Ayat ketiga ini jelas sekali melarang memberikan ijin pada pihak asing, tanpa Royalti yang jelas dan menguntungkan Negara, apalagi sampai memberikan ijin selama 190 tahun. Bayangkan Hongkong saja yang disewa Inggris dari Cina selama 100 tahun, membuahkan permasalahan, apalagi sampai 190 tahun. Ini merupakan akal-akalan Jokowi dalam menjual Negeri untuk keuntungan sesaat. Pembuatan Omnibus Law beserta turunannya yang merugikan rakyat dan hanya menguntungkan pengusaha jelas merupakan penyimpangan dari UUD 45.

Sudah menjadi rahasia umum, bahwa Jokowi adalah anak tokoh PKI, dengan ijazah palsunya tentu hasil kerja yang apik karya pihak keturunan komunis untuk bangkit kembali. Indikasinya sangat jelas yakni adanya Perpres Nomor 17 Tahun 2022, tentang tentang pembentukan tim penyelesaian non-yudisial pelanggaran HAM yang berat masa lalu. Kemudian disusul Keppres Nomor 4 Tahun 2023 tentang Tim Pemantau Pelaksanaan Rekomendasi Penyelesaian Non-yudisial Pelanggaran HAM yang Berat dan Instruksi Presiden alias Inpres Nomor 2 Tahun 2023. Isinya tentang Pelaksanaan Rekomendasi Penyelesaian Non-yudisial Pelanggaran Hak Asasi Manusia yang Berat.

Selain itu indikasi lain adalah memecah belah umat Islam, memberikan karpet merah terhadap project2 dari RRC, menerbitan Second Home Visa bagi para pendatang (Cina) berupa SE Nomor IMI-0740.GR.01.01 Tahun 2022 Tentang Pemberian Visa dan Izin Tinggal Terbatas Rumah Kedua yang diterbitkan Selasa (25/10/2022). Tidak terdengar adanya pengusiran TKA Cina yang telah menyelesaikan project turn key nya di Indonesia. Banyak video dan foto yang menyatakan para TKA Cina itu adalah tentara merahnya RRC. Tidak heran jika ada penyelundupan senjata baik legal maupun illegal.
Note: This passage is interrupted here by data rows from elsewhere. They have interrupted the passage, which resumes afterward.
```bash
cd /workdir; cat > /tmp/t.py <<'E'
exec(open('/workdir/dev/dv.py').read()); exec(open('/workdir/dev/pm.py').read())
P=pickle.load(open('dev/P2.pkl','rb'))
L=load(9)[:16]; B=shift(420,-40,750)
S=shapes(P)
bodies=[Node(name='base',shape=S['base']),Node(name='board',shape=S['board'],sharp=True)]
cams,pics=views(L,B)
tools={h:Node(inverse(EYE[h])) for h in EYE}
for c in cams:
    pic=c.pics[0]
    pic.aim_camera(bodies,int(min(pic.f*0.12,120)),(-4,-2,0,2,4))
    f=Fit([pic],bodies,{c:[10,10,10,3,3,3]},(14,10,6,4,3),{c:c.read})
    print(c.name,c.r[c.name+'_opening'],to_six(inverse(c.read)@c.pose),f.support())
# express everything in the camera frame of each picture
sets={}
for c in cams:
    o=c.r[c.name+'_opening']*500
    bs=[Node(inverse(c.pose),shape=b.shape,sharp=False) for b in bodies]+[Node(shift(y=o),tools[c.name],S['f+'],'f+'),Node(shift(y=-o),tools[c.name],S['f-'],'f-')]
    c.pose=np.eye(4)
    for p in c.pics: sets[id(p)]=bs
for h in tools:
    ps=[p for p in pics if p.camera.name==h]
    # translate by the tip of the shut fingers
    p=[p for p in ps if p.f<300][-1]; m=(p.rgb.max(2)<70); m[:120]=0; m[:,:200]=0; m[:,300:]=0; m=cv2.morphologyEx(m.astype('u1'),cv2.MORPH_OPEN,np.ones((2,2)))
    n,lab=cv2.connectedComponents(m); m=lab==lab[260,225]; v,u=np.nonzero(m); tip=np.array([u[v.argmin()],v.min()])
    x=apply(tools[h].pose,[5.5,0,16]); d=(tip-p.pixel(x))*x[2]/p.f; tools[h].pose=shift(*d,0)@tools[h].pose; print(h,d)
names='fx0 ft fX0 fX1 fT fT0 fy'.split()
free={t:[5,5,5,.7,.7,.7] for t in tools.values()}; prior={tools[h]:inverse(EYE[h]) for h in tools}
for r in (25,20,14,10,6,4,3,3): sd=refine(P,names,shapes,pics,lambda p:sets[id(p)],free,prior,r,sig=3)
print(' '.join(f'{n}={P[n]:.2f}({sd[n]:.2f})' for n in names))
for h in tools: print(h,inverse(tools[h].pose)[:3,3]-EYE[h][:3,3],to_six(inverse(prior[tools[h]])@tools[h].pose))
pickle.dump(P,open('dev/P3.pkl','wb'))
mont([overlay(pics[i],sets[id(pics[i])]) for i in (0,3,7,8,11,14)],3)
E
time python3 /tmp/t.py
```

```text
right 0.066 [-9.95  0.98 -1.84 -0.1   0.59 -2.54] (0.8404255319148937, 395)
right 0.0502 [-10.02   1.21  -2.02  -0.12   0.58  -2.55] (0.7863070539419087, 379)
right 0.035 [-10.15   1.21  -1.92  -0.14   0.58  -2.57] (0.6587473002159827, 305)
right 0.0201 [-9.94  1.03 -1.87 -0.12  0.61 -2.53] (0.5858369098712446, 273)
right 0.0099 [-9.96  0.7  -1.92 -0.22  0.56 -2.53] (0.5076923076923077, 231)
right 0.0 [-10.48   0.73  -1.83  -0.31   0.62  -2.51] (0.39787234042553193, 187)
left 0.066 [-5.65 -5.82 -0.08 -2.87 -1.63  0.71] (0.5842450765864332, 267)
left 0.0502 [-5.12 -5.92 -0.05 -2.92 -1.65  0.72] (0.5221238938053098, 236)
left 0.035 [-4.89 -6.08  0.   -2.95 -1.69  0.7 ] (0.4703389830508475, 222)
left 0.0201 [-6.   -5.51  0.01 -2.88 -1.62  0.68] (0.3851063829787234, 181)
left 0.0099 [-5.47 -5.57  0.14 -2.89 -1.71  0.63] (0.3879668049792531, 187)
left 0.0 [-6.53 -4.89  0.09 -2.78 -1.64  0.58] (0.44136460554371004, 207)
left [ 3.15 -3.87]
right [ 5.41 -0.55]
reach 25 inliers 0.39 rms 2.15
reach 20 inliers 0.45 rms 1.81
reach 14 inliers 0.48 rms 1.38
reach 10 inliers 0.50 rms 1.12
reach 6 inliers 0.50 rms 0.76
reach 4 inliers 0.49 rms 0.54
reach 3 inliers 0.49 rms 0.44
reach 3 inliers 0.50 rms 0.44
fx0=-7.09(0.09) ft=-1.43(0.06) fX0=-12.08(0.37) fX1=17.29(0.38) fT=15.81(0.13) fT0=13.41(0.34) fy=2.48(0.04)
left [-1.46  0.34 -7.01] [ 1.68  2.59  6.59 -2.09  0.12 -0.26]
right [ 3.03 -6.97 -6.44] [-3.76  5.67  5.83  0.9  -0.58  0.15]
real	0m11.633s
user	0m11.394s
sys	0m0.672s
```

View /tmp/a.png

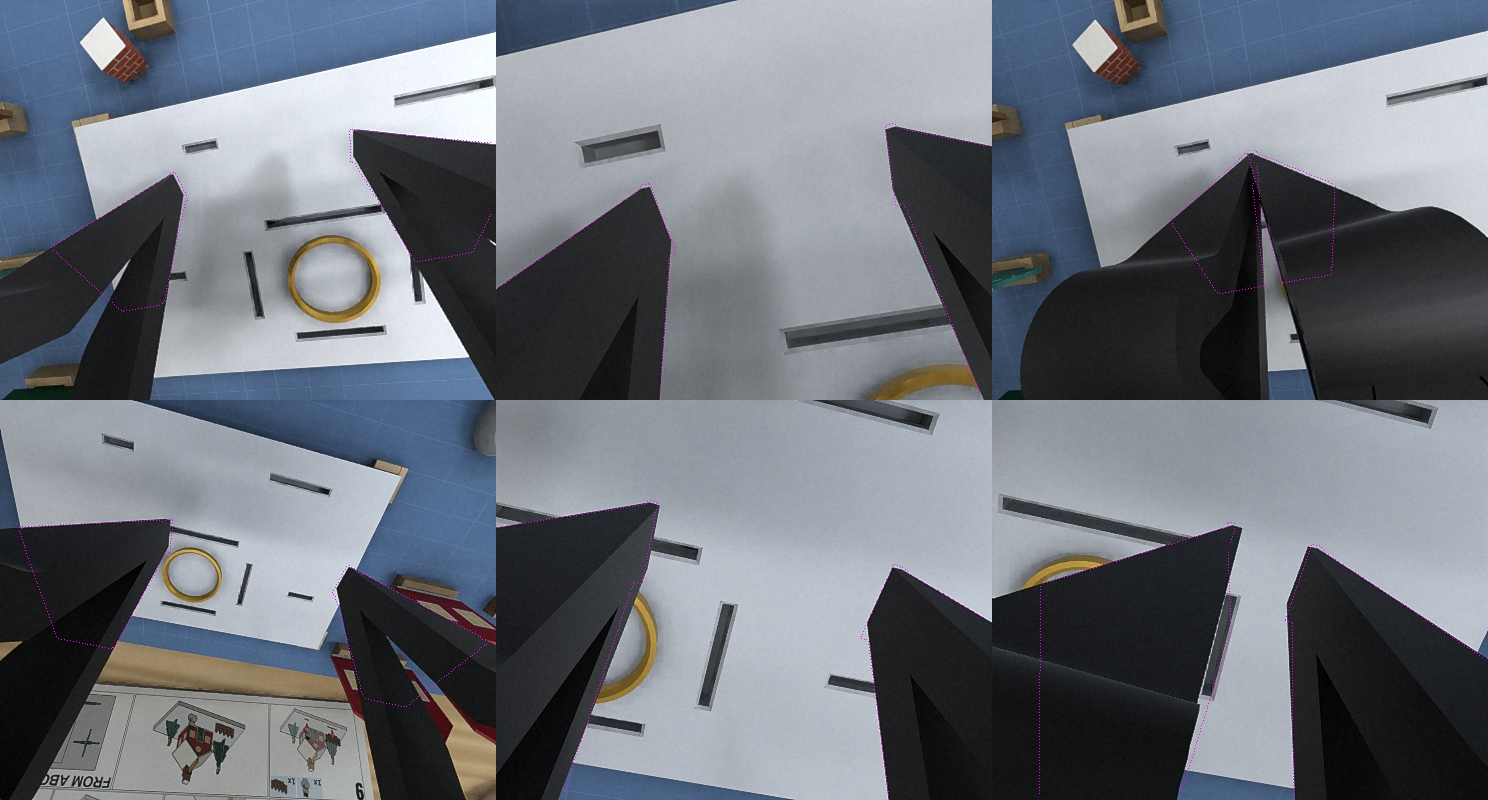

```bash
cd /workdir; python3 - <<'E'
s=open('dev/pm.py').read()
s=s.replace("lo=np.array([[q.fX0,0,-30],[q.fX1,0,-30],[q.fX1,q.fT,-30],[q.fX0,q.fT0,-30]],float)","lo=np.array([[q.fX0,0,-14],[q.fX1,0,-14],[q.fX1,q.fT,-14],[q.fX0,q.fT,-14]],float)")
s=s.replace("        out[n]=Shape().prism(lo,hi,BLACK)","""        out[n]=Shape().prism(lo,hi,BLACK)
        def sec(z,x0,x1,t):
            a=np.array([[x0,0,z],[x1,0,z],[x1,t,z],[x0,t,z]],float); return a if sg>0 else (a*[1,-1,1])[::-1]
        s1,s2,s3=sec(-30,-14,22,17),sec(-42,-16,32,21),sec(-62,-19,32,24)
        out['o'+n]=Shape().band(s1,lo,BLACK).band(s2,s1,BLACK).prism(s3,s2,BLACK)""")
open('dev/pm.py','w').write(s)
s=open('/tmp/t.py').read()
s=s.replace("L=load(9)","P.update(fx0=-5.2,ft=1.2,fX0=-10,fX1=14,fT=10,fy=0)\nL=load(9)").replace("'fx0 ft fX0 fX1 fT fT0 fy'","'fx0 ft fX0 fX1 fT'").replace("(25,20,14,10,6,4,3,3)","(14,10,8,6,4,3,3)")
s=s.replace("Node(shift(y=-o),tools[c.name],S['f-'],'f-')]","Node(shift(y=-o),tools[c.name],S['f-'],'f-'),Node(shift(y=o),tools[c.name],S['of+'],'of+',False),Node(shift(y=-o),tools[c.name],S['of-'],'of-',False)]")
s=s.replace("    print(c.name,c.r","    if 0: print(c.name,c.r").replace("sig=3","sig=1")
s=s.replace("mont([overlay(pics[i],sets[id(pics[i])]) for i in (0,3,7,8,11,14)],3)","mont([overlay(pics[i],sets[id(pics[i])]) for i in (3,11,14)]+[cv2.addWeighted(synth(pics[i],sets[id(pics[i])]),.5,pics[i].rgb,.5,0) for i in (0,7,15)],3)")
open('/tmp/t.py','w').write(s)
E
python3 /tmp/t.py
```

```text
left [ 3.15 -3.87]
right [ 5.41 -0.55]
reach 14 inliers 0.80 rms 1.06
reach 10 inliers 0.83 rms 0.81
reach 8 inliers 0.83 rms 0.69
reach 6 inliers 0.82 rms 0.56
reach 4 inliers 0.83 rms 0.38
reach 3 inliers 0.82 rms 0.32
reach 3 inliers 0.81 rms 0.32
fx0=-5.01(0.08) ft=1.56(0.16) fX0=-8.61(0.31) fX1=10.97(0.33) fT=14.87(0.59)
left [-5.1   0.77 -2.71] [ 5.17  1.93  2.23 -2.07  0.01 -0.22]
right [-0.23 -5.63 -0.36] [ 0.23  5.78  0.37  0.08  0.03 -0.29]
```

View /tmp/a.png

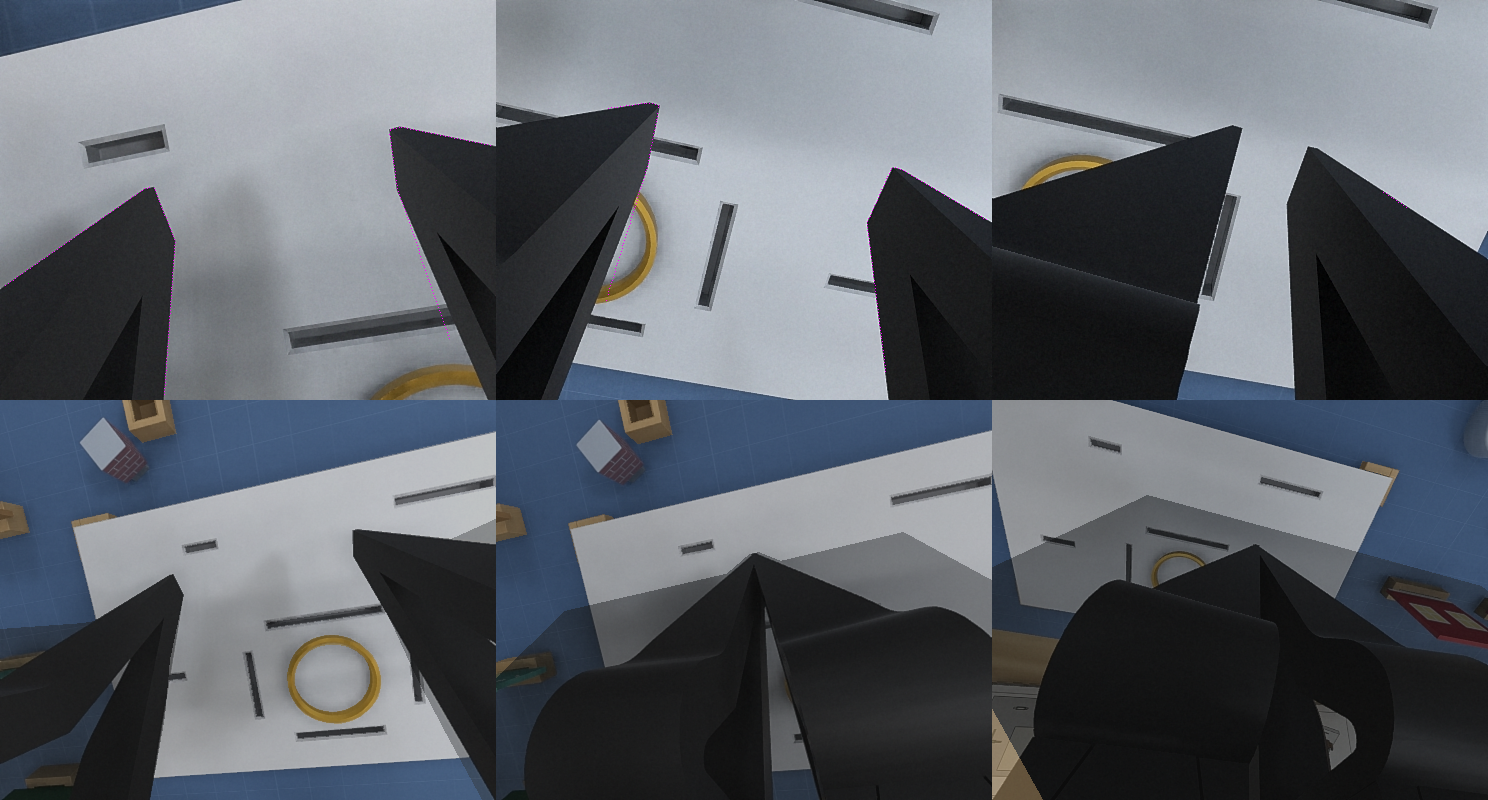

Dengan uraian ini dapat ditarik ada benang merah antara Jokowi dan bangkitnya neo komunis di Indonesia melalui pemiskina dan pembodohan rakyat Indonesia, pembuatan peraturan yang menguntungkan pendatang Cina dan tentu memeras rakyat dengan Pajak yang semakin tinggi.  Tiga Dosa besar ini tentu harus dipertanggung jawabkan.